A headache-inducing scenario: I’m working on a view controller, and I realise that in order to support landscape and portrait modes, I’m going to need to provide two different layouts.

So, I create two different views within the nib, one portrait, one landscape, each with the same view hierarchy, but with a different layout.

When the orientation changes, I set self.view to the appropriate view. I initialise both views on load, and keep both of them synced to properly reflect the app’s state — basically, I’m double-handling everything, which bloats my code and increases the chance I’ll make a mistake.

So, here’s an easier way: Rather than maintaining two separate view hierarchies and switching between them when the orientation changes, why not just change the layout of one single view hierarchy? The only changes between the portrait and landscape views are layout changes, so if we can extract just the layout information from each view, then we don’t have to worry about maintaining both view hierarchies.

Basically, we’re talking about using each view version as a layout template only.

That’s what TPMultiLayoutViewController class does. It’s a drop-in UIViewController subclass that automatically manages switching between different view layouts for portrait and landscape orientations, without the need to maintain view state across two different view hierarchies.

It works by defining portraitView and landscapeView outlets which it traverses upon loading the nib. It matches each subview element to its counterpart in the other layout (based on tag, target/action, title, etc.), and stores just the layout attributes of each element.

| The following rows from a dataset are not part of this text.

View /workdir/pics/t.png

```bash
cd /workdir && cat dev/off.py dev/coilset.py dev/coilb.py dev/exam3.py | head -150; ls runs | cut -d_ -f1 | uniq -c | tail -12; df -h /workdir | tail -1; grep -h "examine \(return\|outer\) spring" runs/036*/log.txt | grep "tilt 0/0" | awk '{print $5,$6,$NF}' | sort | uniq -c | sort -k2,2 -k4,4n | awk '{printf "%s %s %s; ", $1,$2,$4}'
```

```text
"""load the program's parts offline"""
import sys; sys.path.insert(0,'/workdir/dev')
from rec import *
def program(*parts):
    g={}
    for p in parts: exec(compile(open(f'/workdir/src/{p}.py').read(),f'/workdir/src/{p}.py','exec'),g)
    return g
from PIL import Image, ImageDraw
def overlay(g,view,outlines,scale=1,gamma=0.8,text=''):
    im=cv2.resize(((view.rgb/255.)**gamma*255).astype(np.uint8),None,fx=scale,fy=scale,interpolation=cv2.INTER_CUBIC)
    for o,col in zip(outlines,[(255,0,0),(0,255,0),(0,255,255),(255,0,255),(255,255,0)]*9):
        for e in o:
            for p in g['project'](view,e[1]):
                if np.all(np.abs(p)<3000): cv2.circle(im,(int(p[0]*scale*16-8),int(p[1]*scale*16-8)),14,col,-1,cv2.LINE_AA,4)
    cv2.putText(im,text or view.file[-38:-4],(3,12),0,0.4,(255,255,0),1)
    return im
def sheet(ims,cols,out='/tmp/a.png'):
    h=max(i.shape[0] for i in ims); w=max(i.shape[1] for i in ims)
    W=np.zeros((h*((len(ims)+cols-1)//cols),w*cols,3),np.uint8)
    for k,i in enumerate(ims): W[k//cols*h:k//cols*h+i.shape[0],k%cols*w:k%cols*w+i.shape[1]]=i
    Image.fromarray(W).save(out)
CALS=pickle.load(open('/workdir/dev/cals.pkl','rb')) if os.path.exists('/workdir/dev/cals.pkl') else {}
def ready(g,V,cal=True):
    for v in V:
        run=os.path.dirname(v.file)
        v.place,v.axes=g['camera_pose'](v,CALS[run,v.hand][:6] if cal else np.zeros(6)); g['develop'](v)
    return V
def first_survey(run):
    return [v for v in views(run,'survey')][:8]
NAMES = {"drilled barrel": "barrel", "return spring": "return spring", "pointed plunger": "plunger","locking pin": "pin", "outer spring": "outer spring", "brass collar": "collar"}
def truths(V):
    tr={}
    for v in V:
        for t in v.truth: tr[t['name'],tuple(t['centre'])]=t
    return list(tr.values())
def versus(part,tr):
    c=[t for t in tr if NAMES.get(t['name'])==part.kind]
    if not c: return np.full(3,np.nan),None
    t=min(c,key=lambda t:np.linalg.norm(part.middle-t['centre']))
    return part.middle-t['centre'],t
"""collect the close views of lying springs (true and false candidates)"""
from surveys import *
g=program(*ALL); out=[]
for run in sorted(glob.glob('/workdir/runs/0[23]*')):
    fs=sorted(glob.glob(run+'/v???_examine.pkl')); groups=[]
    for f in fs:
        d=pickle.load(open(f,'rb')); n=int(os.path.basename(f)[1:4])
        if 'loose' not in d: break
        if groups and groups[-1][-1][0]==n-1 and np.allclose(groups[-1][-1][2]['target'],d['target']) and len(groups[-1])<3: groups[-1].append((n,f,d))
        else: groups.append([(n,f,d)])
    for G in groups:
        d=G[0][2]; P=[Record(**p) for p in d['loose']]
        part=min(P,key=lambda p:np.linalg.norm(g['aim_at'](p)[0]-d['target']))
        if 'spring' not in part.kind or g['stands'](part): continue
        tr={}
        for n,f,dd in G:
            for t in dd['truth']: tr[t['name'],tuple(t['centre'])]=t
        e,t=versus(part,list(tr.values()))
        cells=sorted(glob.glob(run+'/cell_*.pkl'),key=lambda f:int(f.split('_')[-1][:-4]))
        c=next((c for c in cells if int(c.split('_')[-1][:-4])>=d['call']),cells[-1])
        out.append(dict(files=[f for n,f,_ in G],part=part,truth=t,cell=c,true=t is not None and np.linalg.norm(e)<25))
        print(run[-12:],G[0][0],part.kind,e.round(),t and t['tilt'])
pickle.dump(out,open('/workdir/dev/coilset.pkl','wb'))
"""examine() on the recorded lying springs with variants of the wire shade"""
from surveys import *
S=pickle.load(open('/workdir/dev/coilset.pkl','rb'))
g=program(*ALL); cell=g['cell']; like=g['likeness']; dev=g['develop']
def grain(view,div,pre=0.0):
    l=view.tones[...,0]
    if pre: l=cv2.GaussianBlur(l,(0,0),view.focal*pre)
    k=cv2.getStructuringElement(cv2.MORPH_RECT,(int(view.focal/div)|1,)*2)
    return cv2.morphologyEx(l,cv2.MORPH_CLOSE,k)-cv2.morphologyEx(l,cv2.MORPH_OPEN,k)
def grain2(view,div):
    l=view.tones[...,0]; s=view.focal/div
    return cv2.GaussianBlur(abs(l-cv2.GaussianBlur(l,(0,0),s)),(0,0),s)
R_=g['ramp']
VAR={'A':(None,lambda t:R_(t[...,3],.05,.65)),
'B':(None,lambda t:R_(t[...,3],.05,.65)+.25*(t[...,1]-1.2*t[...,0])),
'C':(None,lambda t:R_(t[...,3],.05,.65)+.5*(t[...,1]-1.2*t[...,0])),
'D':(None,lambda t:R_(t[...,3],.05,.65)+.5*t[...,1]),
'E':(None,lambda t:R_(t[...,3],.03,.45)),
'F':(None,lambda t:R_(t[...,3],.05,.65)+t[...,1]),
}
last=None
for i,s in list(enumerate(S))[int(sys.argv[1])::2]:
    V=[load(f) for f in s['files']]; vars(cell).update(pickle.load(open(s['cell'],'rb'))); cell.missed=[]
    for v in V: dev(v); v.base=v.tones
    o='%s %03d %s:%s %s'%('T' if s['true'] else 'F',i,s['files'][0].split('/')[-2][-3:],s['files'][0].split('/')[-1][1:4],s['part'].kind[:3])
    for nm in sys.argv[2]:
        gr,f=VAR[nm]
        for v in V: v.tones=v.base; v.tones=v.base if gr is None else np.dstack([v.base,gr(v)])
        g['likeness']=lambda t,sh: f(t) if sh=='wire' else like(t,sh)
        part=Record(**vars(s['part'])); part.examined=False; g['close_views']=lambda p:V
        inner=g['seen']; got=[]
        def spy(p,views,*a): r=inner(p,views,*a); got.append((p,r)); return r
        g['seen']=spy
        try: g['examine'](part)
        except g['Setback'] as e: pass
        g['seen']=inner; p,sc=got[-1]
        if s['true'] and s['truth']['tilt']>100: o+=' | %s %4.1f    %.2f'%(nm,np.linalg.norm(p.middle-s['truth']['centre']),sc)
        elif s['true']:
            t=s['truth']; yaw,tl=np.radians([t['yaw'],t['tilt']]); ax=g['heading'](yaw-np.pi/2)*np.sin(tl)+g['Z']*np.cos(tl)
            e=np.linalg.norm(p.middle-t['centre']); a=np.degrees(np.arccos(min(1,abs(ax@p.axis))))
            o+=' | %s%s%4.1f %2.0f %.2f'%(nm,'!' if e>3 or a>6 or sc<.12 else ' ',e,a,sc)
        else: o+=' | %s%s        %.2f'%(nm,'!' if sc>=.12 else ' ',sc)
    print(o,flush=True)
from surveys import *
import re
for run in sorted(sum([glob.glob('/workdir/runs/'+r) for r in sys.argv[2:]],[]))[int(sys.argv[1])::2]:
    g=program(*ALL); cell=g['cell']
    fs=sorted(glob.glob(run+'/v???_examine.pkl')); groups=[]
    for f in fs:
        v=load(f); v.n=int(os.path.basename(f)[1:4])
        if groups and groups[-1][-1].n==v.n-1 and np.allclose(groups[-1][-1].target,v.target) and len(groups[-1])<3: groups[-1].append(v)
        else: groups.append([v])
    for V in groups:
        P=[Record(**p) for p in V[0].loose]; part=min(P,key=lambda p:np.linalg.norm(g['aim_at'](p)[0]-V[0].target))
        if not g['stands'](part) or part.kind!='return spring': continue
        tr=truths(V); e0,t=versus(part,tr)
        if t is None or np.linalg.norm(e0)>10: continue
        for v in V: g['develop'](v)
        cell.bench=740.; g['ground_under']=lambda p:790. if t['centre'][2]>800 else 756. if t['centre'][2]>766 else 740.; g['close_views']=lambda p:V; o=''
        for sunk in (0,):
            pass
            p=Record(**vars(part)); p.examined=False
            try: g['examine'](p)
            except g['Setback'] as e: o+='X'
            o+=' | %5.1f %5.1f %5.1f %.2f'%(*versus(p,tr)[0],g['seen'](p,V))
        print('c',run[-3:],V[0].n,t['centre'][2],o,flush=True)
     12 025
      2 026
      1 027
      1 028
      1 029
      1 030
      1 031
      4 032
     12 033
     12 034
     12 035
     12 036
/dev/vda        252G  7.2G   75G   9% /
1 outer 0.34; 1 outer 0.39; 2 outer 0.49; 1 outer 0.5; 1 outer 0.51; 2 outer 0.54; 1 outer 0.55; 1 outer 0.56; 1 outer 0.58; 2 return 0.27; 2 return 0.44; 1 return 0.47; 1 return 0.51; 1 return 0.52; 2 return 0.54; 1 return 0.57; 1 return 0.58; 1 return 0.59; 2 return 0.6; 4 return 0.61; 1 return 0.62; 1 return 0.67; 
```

Then, when the orientation changes, the view hierarchy is traversed and these layouts are applied to each subview.

To use it,

  1. Set the superclass for your view controller to TPMultiLayoutViewController.
  2. In Interface Builder, create two different views: one for portrait orientation, and one for landscape orientation.
  3. Attach your portrait orientation root view to the “portraitView” outlet, and the landscape orientation root view to the “landscapeView” outlet.
  4. Attach one of the views (whichever you prefer) to the “view” outlet, and connect any actions and outlets from that view.

Grab it from the TPMultiLayoutViewController GitHub repository, and let me know what you think.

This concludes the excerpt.